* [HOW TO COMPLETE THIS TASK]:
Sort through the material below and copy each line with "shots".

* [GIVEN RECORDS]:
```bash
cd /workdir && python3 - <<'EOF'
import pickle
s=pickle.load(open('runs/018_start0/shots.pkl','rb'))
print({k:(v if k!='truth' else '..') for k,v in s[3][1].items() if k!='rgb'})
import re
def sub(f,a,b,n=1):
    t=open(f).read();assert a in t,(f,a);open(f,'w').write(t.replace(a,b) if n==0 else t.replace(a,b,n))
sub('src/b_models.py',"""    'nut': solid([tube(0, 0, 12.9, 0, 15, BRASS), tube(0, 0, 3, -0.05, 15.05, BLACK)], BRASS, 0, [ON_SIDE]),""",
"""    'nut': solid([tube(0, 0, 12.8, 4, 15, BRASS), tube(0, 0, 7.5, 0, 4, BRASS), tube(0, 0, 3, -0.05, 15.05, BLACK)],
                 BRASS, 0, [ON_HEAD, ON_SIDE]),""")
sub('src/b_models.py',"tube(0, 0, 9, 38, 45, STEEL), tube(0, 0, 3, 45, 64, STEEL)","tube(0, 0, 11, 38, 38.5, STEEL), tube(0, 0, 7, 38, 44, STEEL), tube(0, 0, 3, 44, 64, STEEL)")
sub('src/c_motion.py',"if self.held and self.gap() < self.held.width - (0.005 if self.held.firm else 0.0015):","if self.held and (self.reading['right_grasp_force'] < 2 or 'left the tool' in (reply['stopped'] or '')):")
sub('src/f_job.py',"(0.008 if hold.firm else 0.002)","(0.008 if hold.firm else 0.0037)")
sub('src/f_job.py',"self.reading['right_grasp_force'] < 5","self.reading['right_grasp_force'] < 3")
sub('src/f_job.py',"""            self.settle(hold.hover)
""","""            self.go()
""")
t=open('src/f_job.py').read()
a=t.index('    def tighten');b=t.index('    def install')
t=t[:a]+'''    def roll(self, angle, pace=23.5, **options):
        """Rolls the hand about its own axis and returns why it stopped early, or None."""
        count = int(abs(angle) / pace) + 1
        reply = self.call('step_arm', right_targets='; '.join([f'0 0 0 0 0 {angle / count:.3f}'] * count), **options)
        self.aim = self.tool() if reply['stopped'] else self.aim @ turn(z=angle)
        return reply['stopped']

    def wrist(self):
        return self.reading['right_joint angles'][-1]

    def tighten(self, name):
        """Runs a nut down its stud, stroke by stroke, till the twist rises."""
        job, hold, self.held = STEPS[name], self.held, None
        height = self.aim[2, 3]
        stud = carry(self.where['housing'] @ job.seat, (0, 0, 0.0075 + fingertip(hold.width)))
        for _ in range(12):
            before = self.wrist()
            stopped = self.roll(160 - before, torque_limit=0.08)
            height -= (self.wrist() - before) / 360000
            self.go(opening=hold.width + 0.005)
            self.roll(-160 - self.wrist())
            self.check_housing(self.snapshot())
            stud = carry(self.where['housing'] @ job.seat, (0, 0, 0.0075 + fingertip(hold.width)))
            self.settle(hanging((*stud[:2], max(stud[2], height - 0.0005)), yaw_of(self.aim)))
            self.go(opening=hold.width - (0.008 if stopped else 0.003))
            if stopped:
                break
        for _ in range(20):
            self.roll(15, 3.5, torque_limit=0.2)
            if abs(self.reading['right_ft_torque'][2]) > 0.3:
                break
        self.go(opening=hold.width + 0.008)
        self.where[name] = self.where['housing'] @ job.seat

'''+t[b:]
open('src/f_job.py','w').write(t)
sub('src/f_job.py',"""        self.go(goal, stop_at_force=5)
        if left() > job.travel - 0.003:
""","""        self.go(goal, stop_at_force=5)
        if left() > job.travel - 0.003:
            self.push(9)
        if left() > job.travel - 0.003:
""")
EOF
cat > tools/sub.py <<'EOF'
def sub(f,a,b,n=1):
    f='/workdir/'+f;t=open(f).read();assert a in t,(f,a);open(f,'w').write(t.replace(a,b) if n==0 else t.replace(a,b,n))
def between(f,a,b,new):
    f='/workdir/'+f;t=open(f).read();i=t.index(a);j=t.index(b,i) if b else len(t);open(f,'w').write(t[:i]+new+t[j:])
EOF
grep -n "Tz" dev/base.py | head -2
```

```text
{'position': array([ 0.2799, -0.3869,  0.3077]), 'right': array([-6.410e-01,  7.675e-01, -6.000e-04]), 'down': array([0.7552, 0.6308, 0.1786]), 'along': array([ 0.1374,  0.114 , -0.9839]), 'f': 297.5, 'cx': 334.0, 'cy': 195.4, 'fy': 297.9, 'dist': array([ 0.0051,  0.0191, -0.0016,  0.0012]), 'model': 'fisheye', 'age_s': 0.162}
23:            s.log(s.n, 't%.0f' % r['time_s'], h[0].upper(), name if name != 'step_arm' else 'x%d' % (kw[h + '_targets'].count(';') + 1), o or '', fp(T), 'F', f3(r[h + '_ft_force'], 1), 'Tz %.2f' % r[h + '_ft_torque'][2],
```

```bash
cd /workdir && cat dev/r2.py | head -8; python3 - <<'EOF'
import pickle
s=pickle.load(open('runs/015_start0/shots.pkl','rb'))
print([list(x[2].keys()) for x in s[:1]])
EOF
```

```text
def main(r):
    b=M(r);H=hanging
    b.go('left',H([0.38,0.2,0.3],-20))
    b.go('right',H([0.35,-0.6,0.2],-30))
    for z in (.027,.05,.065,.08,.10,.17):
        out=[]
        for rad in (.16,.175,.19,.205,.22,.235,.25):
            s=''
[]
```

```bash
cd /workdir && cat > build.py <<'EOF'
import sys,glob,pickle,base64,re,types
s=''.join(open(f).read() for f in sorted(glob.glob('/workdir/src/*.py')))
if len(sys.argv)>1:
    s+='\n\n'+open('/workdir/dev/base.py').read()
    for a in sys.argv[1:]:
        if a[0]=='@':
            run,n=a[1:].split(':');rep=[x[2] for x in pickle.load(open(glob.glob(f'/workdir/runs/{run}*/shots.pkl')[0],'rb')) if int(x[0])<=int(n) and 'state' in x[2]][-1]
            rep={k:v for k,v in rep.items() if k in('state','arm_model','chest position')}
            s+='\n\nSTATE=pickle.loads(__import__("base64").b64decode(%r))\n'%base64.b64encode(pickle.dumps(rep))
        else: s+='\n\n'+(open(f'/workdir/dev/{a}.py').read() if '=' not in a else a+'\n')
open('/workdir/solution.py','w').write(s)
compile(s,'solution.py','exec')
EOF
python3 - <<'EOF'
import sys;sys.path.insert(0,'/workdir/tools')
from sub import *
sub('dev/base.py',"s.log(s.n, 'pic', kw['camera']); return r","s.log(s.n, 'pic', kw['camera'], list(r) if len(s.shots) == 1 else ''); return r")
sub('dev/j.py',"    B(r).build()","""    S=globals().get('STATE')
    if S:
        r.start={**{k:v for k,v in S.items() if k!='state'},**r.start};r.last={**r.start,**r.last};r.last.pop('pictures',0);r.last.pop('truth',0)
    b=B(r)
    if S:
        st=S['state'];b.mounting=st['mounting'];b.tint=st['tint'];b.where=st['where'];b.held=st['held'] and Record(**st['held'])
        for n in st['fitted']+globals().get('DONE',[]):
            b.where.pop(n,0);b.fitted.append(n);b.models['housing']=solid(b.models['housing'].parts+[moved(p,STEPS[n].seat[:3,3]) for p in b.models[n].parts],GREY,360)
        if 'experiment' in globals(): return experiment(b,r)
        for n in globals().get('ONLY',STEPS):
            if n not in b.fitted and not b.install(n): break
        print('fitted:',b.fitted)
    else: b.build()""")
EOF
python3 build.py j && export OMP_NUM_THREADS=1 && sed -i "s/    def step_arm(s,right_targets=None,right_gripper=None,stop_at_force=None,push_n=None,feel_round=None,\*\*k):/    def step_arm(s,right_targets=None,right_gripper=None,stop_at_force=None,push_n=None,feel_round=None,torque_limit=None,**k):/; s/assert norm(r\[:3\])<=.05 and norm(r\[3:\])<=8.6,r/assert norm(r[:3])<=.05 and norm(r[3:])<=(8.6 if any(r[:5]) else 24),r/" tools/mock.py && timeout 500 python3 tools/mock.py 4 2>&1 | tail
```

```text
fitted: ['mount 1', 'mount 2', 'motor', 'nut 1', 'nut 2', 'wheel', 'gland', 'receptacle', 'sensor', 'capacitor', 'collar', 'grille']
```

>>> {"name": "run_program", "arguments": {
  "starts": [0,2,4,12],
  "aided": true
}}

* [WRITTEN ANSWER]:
s=pickle.load(open('runs/018_start0/shots.pkl','rb'))
s=pickle.load(open('runs/015_start0/shots.pkl','rb'))
            run,n=a[1:].split(':');rep=[x[2] for x in pickle.load(open(glob.glob(f'/workdir/runs/{run}*/shots.pkl')[0],'rb')) if int(x[0])<=int(n) and 'state' in x[2]][-1]
sub('dev/base.py',"s.log(s.n, 'pic', kw['camera']); return r","s.log(s.n, 'pic', kw['camera'], list(r) if len(s.shots) == 1 else ''); return r")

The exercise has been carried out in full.